There has to be on in every group and we got one in LA. I missed his name, or you can think that I am afraid he will read this and come stalk me! He thinks women are gifts and now he wants to be a gift to Lisa. He has brought some items for them have as icons of his intentions. He starts to pull them out of his pockets. A globe so he can find her anywhere in the world, a fast car so he can get to her quickly, a computer so he can stalk I mean find her on the internet, and a little knight because he is her savior. The girls as him if he has ever been a stalker and he answers yes! Yes, the man said yes but just once! Ok bu-bye!
So if you thought that was freaky wait till you meet Spike. Yes, Spike. Spike likes to wear his gladiator suit and walk around. Spike is 48 and looks 60 and he looks like he is chewing gum the whole time he is talking. He tells the girls if they like him in the outfit they will love him out of it. Ok ewwwwww I mean just ewwwwwwww. Laura says thumbs down Pops.
HOW DO THEY GROW THOSE BOYS
Robert is a fitness model from Austria. Now if they ever need a guy to play a young Arnold this guy can do it. He has the exact I mean exact same accent and he is so beefy and cut up. He has a photo of Lisa and he says in that darling accent that he has fallen in love “wit hur peeture” and that now he is in love with her smile. He says his lucky number is seven and there have been so many sevens giving him signs that she is the one for him. Shannon says this is his lucky day because she was born in 77, “Oh my gawd” he exclaims! He is absolutely darling in that sort of big, puppy, doofy Arnold in his comedy movies way. The girls take him just eat him up! Welcome to Cupid Robert!
HORNY, CORNY, PORNY
Now as if the girls haven’t been insulted enough in walks Tranion and he just loves white women. The girls ask him what is the most romantic gift he has ever given a girl and he says a vibrator with his name on it! Awww honey you shouldn’t have! He asks if Lisa likes to watch porn because he likes to and he thinks that they could make their own movie. The girls say in unison “tempting but,…. No”
IT’S RAINING MEN
Montage time again, and LA’s montage is a tribute to men of all shapes and sizes. Men who strip, do push ups, flex, show muscles, flab and dance slapping their butts.
BRAVEHEART, MORTAL KOMBAT
Being as it is LA, they couldn’t skip the movie tribute either. So we have a guy in a kilt , t-shirt, and tennis shoes who plays the bag pipes, badly. He says yea he wouldn’t mind being married for a year or so.

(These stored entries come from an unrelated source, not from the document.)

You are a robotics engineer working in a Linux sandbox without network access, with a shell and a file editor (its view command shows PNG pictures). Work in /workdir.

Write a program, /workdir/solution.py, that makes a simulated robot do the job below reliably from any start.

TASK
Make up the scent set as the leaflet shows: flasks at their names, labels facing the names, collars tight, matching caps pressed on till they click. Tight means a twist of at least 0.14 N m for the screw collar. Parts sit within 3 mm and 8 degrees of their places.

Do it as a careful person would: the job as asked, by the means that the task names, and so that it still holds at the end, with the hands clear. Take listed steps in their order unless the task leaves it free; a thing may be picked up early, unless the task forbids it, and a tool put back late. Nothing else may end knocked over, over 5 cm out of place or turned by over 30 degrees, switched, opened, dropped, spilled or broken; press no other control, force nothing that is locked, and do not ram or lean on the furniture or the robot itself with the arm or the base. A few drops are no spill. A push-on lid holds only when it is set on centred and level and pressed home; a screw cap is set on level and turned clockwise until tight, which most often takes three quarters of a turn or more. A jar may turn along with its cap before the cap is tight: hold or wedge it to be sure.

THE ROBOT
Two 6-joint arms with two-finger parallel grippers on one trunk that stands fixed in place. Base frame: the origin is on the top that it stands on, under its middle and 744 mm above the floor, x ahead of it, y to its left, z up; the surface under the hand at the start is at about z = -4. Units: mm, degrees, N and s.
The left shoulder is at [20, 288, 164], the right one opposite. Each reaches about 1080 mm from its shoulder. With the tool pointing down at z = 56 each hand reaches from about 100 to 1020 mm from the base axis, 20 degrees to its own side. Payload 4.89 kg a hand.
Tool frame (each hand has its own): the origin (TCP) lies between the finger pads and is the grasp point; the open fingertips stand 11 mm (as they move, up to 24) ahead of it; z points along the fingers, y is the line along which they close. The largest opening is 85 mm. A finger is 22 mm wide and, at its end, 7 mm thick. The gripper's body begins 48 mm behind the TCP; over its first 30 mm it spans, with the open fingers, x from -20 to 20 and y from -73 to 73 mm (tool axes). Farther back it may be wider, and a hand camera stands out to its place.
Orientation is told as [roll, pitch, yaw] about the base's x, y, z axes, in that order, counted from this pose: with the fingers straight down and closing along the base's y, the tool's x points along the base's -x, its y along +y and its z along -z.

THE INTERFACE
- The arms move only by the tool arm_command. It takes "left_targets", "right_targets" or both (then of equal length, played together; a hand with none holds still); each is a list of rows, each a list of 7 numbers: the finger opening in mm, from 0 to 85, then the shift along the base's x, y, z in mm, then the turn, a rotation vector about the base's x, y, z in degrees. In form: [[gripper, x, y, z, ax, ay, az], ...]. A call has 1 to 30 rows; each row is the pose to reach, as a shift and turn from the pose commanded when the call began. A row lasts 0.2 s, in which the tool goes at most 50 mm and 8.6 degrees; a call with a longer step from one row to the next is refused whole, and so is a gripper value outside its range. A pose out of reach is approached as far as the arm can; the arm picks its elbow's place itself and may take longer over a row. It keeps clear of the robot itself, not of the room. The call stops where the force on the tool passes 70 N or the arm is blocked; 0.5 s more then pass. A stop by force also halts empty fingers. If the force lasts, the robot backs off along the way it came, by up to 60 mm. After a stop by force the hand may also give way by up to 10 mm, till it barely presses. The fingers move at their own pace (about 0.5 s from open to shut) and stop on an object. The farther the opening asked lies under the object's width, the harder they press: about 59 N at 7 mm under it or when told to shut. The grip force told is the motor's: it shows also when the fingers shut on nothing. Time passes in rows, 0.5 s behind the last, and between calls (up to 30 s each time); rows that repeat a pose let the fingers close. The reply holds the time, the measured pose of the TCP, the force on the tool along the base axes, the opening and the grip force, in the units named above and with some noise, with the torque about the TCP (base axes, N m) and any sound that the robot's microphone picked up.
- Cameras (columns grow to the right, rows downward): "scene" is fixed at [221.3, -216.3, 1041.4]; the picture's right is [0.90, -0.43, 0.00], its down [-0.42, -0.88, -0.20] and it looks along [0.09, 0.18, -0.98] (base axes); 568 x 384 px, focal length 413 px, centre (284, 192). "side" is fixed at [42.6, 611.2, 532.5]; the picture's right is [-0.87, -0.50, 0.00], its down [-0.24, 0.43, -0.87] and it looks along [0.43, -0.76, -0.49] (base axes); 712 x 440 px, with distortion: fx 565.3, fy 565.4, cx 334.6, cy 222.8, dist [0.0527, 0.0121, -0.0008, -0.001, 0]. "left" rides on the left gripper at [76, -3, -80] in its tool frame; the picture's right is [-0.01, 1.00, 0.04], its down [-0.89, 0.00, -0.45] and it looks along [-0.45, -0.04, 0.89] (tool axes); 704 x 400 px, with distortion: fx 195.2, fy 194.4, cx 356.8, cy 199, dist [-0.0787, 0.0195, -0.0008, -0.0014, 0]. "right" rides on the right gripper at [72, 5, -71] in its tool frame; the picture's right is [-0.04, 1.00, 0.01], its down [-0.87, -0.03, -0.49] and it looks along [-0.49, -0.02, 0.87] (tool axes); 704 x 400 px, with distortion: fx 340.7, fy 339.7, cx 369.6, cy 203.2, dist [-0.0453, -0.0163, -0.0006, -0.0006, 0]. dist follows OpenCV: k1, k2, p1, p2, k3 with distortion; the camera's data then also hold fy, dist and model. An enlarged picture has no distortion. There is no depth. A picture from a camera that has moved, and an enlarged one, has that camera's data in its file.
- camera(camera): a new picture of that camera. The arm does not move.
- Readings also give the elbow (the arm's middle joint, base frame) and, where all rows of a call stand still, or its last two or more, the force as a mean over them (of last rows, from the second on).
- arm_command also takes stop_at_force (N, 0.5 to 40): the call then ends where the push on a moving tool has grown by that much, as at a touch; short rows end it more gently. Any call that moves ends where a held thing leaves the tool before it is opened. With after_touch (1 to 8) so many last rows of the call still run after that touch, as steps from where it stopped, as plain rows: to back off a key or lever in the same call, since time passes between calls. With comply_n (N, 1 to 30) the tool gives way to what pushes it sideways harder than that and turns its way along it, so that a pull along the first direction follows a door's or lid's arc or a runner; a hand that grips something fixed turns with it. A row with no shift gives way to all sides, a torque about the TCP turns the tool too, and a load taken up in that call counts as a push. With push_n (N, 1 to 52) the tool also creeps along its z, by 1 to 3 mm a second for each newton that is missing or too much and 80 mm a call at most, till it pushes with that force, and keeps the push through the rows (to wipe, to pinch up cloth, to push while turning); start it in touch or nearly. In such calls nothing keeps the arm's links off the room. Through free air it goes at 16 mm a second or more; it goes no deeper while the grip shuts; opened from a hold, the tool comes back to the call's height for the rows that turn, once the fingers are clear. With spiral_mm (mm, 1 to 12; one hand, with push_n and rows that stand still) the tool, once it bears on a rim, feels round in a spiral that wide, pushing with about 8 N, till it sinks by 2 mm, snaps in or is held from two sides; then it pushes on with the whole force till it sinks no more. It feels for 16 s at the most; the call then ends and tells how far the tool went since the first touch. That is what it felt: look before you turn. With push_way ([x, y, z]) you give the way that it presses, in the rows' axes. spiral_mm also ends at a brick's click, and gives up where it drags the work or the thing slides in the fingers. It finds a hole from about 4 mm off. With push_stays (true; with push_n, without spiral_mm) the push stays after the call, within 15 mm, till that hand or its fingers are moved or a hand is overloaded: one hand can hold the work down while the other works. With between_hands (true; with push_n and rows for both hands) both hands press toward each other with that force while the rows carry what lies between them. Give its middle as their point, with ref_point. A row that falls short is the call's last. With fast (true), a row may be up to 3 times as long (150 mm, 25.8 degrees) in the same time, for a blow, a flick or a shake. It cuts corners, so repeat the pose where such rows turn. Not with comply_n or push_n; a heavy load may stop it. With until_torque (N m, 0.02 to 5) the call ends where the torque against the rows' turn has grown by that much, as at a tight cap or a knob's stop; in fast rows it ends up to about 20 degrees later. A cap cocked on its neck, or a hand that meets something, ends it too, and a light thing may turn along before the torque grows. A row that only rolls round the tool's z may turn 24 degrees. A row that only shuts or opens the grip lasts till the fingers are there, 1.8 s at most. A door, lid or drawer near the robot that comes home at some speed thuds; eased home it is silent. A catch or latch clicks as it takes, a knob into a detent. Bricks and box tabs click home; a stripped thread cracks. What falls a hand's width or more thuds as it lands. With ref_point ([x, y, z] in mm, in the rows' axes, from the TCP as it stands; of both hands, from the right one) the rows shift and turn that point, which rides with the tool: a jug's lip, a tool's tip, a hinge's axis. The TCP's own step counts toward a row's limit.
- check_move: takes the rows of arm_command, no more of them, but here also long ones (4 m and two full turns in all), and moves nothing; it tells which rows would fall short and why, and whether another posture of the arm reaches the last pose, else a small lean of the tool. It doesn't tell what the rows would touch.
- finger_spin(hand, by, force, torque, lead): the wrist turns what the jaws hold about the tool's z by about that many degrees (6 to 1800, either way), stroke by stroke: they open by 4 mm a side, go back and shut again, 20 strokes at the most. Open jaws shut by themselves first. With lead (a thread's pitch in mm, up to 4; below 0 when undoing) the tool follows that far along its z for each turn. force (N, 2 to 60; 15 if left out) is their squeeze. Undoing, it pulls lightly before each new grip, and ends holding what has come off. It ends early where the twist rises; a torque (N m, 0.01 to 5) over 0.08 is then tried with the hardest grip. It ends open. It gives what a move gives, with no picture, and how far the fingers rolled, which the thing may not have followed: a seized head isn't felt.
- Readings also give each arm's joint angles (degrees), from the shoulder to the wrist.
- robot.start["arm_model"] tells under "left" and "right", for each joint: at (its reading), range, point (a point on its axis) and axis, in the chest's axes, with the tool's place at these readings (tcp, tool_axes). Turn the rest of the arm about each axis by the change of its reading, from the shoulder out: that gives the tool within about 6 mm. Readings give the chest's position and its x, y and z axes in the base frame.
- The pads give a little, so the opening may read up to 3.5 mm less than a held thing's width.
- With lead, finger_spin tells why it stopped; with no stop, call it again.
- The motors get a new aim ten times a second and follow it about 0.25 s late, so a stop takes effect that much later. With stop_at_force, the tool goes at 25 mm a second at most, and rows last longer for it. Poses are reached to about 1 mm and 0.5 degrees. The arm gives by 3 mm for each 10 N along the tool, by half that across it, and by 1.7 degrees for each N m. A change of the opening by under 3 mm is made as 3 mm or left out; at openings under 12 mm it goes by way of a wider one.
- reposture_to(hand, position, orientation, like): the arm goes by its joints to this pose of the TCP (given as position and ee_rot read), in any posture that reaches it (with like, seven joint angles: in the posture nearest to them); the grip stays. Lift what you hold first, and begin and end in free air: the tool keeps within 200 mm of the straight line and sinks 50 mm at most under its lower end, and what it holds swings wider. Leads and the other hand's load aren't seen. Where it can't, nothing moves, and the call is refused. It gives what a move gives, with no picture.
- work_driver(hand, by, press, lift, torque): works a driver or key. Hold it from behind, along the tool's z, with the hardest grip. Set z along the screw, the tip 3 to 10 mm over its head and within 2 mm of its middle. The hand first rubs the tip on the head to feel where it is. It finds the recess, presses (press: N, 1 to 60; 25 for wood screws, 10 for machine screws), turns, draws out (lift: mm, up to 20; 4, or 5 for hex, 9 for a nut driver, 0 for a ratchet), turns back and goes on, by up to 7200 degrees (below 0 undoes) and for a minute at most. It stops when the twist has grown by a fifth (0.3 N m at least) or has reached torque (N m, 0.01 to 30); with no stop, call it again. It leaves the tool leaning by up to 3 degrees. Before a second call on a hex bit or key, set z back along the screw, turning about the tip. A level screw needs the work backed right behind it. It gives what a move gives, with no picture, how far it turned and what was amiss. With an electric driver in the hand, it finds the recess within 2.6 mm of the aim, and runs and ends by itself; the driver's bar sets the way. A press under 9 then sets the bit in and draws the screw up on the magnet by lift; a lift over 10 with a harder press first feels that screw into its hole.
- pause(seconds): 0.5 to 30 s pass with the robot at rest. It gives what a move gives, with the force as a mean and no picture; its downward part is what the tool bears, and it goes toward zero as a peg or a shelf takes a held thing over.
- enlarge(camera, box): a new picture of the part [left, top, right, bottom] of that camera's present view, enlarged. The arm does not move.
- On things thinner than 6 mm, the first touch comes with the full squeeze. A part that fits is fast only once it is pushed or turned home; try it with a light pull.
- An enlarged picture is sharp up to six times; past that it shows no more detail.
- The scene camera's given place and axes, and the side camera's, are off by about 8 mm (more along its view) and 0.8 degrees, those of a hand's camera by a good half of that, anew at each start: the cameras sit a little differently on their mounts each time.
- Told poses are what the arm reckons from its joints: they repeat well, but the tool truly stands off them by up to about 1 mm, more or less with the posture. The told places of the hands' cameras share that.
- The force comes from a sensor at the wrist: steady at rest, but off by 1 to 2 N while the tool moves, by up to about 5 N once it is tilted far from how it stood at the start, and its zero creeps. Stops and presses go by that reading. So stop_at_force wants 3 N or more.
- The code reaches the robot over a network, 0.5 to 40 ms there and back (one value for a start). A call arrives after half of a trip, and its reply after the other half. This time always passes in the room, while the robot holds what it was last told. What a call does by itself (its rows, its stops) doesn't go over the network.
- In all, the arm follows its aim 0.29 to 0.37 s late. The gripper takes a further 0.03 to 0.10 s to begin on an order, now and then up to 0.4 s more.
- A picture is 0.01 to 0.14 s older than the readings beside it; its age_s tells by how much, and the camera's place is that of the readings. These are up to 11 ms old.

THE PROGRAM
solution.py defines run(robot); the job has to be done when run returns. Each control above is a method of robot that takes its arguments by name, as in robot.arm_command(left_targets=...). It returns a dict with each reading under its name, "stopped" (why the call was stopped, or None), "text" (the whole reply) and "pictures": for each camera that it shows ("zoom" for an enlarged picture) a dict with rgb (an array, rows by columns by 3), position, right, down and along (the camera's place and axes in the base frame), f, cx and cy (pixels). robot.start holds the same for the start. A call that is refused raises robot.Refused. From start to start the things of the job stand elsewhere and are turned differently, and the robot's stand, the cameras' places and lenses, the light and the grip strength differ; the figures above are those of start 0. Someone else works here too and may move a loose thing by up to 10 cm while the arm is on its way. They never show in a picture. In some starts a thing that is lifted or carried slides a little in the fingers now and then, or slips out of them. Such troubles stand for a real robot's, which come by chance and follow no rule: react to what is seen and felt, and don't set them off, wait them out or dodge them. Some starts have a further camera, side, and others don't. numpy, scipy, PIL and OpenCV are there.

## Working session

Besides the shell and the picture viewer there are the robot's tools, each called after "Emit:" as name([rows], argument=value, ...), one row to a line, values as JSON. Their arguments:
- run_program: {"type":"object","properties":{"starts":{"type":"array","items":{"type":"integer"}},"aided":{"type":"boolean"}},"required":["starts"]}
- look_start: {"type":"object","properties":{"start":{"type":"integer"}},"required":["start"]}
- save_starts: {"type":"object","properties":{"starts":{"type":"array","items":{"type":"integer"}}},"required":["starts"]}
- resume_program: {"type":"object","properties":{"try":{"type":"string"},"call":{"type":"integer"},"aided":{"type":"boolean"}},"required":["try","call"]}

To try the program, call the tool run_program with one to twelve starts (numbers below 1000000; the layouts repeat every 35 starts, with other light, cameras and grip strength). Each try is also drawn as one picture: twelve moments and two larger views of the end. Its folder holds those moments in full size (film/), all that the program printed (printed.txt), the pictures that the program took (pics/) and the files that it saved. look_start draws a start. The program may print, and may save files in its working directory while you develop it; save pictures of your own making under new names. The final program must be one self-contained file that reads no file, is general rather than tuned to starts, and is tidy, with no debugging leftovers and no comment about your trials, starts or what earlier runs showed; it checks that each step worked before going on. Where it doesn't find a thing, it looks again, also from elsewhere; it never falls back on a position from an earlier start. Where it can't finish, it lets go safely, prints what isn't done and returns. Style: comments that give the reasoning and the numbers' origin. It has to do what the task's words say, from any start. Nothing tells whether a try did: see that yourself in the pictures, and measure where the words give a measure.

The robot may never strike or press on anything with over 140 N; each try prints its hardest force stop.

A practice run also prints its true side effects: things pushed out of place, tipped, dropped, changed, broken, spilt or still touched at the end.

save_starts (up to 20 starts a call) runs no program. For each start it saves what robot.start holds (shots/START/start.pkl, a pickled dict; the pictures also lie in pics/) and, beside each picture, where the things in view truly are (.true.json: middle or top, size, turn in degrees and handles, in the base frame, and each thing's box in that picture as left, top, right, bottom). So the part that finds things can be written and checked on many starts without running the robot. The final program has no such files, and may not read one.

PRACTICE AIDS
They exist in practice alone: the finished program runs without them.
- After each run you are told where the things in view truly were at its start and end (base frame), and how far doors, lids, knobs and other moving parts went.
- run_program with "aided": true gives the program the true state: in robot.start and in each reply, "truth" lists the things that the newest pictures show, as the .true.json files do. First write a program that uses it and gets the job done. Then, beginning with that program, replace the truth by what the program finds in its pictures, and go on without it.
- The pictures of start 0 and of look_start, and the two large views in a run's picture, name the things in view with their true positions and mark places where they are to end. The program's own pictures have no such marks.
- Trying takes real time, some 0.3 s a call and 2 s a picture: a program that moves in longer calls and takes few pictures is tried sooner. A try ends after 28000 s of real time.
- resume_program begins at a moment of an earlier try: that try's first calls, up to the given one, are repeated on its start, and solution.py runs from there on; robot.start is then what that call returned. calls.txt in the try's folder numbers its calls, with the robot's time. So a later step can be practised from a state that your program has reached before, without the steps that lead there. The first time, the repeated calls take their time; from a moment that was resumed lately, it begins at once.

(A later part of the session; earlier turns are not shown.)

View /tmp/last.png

Then we get a guy who walks in and does several minutes of either swatting flies or a scene from mortal kombat. The girls just shake their heads and he exits again swatting flies and punching.
SIR, YES SIR
I wondered if we would have any of our men in uniform and in walks Corey. Corey is a 1st LT in the Air Force. And he is a catch. Corey has a dazzling smile he is a rocket scientist and the girls take Corey with a resounding YES SIR!
TOUCH MY SWORD, BABY!
Scott , 32, is a teacher and brings in his wooden training sword. He wants to show the girls some of his training. Laura just wants to touch his sword. Oh Scott just let her touch it all ready. But, nope, Scott is not going to let her touch it. Scott explains he has a strong connection with the sword and no one can ever touch it! Do, you think Laura is going to let this go? A shoving match ensues and ends with Laura threatening to shove that stick up his butt!
LET’S ORDER ALLREADY
The girls are getting restless and they take the next bunch of men that come along we get to find out they are
Scott 25 looking for love, romance and travel
Mark, 22 a valet parker cute smile
Rob a sales rep whose grandma is the main woman in his life at this point
Evan a girls volley ball coach who is so nervous and shy but cute as can be and then
Dain. Dain is a TX Lawyer who brought in the clipping from the newspaper that made him tryout. He flew in all the way from TX to find true love and the girls love him. So with that the girls are as full as they can be and dinner is over!